Boston's housing crisis has a Fourth of July soundtrack this year: not fireworks, but a packed community meeting in Dorchester where residents told city officials, point-blank, that they are done being asked to be patient. Roughly 80 people filled the Ronan Community Center on Morrissey Boulevard Tuesday evening, most of them renters, many of them second- and third-generation Bostonians watching their neighborhoods price out their own children.

The timing matters. Mayor Michelle Wu's administration is six months into her revised Affordable Boston Housing Agenda, a plan that set a target of 22,000 new units citywide by 2030. Halfway through 2026, the Boston Planning Department's own figures show fewer than 6,400 permitted since January 2024. That gap — more than 15,000 units — is not abstract to the people sitting in folding chairs on Morrissey Boulevard on a 97-degree afternoon.

The Numbers Behind the Anger

Median asking rent for a two-bedroom apartment in Dorchester crossed $3,100 in May, according to the Boston Rental Market Report published by the Metropolitan Area Planning Council. In Jamaica Plain, the same unit now lists at an average of $3,400 — a 19 percent jump since 2023. Both neighborhoods were once considered relative affordability refuges inside the city limits. They are not that anymore.

The Walsh-era Community Preservation Act funds, which voters approved in 2016 at a 1 percent property tax surcharge, were supposed to backstop affordable development.

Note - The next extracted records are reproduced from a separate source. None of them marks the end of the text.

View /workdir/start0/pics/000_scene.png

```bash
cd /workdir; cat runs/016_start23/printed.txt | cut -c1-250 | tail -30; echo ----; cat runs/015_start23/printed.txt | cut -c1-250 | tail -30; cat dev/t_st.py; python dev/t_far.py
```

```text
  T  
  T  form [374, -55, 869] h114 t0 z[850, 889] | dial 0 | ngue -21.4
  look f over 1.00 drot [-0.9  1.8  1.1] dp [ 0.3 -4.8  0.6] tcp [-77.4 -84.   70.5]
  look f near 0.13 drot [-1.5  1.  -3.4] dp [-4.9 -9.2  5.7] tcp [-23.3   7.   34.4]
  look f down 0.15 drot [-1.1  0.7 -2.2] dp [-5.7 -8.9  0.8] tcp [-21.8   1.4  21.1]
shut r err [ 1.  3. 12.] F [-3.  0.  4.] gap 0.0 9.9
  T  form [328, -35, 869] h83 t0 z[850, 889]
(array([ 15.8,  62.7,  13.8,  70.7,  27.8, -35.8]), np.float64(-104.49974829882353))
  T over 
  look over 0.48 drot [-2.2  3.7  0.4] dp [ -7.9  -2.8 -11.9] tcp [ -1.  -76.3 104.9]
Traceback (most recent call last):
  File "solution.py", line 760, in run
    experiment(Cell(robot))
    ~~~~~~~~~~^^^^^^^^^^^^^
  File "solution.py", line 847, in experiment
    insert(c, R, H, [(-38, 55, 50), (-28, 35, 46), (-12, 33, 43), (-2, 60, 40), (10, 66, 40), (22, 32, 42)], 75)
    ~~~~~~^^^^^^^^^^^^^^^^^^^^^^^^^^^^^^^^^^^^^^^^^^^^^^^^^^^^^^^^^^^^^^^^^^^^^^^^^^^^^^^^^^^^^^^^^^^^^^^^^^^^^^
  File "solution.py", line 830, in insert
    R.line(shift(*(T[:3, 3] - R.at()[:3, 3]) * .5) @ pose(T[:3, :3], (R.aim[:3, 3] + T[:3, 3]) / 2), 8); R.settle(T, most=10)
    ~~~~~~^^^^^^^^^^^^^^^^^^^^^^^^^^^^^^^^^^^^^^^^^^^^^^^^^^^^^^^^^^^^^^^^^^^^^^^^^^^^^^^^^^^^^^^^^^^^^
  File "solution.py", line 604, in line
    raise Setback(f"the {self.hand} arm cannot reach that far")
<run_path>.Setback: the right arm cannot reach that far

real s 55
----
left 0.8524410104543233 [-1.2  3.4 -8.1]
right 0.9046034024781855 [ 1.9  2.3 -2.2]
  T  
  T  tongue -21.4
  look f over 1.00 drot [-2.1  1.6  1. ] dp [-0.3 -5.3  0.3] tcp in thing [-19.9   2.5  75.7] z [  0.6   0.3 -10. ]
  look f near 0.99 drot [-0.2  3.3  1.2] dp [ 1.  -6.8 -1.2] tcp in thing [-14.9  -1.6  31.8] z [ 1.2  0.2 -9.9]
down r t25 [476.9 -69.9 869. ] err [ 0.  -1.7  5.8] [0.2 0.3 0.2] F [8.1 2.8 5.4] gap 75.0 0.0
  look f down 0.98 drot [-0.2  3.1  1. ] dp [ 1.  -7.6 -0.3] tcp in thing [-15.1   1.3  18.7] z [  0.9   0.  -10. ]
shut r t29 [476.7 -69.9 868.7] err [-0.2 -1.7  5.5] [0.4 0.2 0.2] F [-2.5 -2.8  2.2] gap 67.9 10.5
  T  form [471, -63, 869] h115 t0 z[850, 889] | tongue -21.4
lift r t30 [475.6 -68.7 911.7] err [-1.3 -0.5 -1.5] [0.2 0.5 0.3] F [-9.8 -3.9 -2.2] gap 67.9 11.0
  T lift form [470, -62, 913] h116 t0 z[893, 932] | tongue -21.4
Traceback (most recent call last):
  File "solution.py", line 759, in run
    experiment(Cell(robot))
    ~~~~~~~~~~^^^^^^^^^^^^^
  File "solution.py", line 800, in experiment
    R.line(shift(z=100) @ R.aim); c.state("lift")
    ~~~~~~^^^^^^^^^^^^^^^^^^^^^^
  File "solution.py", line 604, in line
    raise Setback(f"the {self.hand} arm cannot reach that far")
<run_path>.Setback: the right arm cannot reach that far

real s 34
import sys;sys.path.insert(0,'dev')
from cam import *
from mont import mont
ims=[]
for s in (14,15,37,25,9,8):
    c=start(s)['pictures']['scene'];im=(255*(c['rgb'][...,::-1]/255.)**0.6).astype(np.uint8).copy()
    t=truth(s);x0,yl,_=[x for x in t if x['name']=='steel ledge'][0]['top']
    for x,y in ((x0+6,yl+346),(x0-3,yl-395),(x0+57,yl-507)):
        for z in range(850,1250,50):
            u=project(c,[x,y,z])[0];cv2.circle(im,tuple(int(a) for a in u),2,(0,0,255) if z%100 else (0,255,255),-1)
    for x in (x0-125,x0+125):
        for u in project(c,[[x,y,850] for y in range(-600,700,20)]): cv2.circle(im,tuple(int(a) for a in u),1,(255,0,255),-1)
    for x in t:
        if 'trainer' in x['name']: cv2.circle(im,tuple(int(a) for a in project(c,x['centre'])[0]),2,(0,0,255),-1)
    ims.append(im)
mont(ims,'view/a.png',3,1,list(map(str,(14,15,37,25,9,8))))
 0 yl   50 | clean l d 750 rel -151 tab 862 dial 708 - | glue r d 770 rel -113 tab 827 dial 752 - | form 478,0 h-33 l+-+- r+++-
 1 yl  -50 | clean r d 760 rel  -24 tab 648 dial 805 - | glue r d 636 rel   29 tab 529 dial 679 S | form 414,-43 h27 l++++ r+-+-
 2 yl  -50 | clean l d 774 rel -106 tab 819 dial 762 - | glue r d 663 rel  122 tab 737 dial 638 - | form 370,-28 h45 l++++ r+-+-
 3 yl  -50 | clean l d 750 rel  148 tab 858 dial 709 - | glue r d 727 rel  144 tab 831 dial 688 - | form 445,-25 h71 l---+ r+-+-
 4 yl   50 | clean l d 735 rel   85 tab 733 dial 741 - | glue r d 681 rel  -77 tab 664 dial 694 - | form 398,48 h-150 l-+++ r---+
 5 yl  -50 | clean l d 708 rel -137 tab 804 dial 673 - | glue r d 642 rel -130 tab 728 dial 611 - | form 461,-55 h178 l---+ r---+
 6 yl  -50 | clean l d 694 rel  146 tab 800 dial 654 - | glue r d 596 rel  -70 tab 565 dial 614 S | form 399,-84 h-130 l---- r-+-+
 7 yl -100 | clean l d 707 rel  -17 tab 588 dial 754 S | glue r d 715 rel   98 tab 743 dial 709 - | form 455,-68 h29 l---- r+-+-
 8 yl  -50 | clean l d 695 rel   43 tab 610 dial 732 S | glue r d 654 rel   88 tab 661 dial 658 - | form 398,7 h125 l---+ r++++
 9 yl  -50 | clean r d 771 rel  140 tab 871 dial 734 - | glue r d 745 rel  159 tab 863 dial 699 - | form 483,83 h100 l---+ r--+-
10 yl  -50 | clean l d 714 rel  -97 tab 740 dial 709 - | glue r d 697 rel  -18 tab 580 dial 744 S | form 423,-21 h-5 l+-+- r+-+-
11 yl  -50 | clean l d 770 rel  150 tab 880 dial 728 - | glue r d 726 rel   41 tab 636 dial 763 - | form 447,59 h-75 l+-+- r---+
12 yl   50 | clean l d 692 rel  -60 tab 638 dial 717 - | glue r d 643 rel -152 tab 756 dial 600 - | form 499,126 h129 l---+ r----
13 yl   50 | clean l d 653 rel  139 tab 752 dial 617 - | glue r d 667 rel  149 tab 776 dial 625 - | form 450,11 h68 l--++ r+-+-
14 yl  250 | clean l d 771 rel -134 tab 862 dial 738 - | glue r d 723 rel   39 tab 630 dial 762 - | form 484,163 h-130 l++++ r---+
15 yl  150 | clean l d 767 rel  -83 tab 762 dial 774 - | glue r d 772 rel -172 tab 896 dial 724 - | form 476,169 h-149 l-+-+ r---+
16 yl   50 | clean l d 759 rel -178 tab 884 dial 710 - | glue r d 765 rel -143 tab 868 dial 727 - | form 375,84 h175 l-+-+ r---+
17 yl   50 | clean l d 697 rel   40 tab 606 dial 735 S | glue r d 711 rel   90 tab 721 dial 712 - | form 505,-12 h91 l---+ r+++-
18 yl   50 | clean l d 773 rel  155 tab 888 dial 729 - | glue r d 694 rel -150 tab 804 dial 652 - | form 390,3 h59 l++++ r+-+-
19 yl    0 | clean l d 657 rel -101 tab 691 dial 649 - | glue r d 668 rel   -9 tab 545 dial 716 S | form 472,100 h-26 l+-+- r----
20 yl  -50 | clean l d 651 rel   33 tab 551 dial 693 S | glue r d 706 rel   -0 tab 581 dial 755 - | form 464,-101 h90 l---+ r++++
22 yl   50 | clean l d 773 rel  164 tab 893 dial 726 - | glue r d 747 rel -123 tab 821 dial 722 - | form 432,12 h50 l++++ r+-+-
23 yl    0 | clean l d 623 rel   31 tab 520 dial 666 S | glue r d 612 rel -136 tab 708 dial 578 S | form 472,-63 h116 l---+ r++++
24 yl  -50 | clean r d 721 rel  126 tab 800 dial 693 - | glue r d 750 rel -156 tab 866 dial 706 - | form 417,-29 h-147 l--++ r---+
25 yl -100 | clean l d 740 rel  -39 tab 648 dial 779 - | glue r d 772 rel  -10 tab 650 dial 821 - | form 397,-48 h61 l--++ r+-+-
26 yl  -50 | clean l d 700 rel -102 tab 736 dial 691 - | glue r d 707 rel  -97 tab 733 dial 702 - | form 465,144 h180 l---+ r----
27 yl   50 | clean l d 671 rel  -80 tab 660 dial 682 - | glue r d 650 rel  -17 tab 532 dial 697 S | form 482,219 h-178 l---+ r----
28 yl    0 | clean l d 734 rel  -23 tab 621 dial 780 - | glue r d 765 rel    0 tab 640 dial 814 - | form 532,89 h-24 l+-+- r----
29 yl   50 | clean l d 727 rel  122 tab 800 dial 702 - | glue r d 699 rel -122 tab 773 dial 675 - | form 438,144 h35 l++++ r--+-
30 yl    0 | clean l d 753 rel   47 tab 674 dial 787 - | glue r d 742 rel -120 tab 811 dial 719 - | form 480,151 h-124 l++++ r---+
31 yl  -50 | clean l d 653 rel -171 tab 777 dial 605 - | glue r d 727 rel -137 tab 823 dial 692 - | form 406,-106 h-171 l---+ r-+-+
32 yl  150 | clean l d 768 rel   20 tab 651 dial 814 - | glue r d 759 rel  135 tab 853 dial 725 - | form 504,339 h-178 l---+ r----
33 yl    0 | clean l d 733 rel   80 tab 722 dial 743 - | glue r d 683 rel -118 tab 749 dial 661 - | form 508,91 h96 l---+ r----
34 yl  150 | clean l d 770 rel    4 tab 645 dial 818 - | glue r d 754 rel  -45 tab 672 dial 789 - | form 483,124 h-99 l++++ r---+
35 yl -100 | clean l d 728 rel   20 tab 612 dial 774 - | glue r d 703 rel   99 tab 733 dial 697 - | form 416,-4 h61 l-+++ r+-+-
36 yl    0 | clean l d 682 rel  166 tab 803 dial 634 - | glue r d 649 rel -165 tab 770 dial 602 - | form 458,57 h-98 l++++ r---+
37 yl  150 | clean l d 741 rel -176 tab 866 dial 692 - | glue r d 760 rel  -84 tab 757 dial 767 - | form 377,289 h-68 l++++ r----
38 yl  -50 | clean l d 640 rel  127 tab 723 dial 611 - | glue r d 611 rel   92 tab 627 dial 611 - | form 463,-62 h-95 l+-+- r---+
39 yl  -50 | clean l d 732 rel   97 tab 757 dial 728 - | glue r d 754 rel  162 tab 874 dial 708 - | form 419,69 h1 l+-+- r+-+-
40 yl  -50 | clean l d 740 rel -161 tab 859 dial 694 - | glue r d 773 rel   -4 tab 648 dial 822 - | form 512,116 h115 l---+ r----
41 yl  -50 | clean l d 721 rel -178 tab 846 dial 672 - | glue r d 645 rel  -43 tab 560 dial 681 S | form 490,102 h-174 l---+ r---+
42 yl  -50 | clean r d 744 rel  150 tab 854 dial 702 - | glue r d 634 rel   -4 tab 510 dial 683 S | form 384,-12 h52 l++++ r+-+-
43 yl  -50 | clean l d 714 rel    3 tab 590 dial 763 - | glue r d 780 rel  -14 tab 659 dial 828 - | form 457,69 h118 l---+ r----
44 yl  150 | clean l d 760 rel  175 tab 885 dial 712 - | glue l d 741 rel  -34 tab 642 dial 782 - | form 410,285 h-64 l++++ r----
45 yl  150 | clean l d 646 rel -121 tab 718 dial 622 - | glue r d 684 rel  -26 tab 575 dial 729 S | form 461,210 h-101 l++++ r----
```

The Community Preservation Committee allocated $28 million toward affordable housing in fiscal year 2025. Residents and housing advocates say that money, while real, is dwarfed by the scale of displacement happening block by block. The Fenway Community Development Corporation, which also operates in Jamaica Plain, has a waitlist of more than 1,200 households for its below-market units — a list that has not meaningfully shortened in three years.

At Tuesday's meeting, tenant after tenant described versions of the same story: a landlord sale, a lease non-renewal, a rent hike they could not absorb on a teacher's or hospital worker's salary. One woman said she had lived on Bowdoin Street for 22 years and received a notice in April that her rent would jump from $1,850 to $2,600 in September. A father of three from the Codman Square neighborhood said he commutes from Brockton now, having moved his family out last fall. Neither wanted their full names used for fear of landlord retaliation.

What City Hall Is — and Isn't — Doing

The Wu administration points to several active initiatives. The BPDA approved a rezoning of the Newmarket industrial corridor in May that is supposed to unlock up to 3,000 units over a decade. The city's Office of Housing Stability, operating out of 43 Hawkins Street, fielded more than 14,000 calls in fiscal year 2025 from residents facing eviction or displacement. Wu has also pushed the state to expand Chapter 40B protections and lobbied Beacon Hill to advance rent stabilization legislation, which remains stalled in the Senate Ways and Means Committee.

Local advocacy groups are not content to wait for Beacon Hill. City Life/Vida Urbana, based in Jamaica Plain, has organized tenant unions in 14 buildings across Roxbury and Dorchester since January and is pushing the city council to pass a stronger tenant opportunity-to-purchase ordinance before the August recess. The council voted 8-5 in June to advance the measure to a second reading; a final vote is expected before September.

For residents at Tuesday's meeting, the immediate practical question was simpler: where do you go if you get a notice tomorrow? The Office of Housing Stability advises tenants to call 617-635-4200 before signing anything or vacating. Legal aid through Greater Boston Legal Services, which runs a housing hotline at 617-603-1700, is free for income-eligible residents. Community meetings on the rezoning pipeline are scheduled for late July at the Gallivan Community Center in Mattapan and at English High School on Avenue Louis Pasteur. Organizers say showing up is still the most direct pressure residents can apply.